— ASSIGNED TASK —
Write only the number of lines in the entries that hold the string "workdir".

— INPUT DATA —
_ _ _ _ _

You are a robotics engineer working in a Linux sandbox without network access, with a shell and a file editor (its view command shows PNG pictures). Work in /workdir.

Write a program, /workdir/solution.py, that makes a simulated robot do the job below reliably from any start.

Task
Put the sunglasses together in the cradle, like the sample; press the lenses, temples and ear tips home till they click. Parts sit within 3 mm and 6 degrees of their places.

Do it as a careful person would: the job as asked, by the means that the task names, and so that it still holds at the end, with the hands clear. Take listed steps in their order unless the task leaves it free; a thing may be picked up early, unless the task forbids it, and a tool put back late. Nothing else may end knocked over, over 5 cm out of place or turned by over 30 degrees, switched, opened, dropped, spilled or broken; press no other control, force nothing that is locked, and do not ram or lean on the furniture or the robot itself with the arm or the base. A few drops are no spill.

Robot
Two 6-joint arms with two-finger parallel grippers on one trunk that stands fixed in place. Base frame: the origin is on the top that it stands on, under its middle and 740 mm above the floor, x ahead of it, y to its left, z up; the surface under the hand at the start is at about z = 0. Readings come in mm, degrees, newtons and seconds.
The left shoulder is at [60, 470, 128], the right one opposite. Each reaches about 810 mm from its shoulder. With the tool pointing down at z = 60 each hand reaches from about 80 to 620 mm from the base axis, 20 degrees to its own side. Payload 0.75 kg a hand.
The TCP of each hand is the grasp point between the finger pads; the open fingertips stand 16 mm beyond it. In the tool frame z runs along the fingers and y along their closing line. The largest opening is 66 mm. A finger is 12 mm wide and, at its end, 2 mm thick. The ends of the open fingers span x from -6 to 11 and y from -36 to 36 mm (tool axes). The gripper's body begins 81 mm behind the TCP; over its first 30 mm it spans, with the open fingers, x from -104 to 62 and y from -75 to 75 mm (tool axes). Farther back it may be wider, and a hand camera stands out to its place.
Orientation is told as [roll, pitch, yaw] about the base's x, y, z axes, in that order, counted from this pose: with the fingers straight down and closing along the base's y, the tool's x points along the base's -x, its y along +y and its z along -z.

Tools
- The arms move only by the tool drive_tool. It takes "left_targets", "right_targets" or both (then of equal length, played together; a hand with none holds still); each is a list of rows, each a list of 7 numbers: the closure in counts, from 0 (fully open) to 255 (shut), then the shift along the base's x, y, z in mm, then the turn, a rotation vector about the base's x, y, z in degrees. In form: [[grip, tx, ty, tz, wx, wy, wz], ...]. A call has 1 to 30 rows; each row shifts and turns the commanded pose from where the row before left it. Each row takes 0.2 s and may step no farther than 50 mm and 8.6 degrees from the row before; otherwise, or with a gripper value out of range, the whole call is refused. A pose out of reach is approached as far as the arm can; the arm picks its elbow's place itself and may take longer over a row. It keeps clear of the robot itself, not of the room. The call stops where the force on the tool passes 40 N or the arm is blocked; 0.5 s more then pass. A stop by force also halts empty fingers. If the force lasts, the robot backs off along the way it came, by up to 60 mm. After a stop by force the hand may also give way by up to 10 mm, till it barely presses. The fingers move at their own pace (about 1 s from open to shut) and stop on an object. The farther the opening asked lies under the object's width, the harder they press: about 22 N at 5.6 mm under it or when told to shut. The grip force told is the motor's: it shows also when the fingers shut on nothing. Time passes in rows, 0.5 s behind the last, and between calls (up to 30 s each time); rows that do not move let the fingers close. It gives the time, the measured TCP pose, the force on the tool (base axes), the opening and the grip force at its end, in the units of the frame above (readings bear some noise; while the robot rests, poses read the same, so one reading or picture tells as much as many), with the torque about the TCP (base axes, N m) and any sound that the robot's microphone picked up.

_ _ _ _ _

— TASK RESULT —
2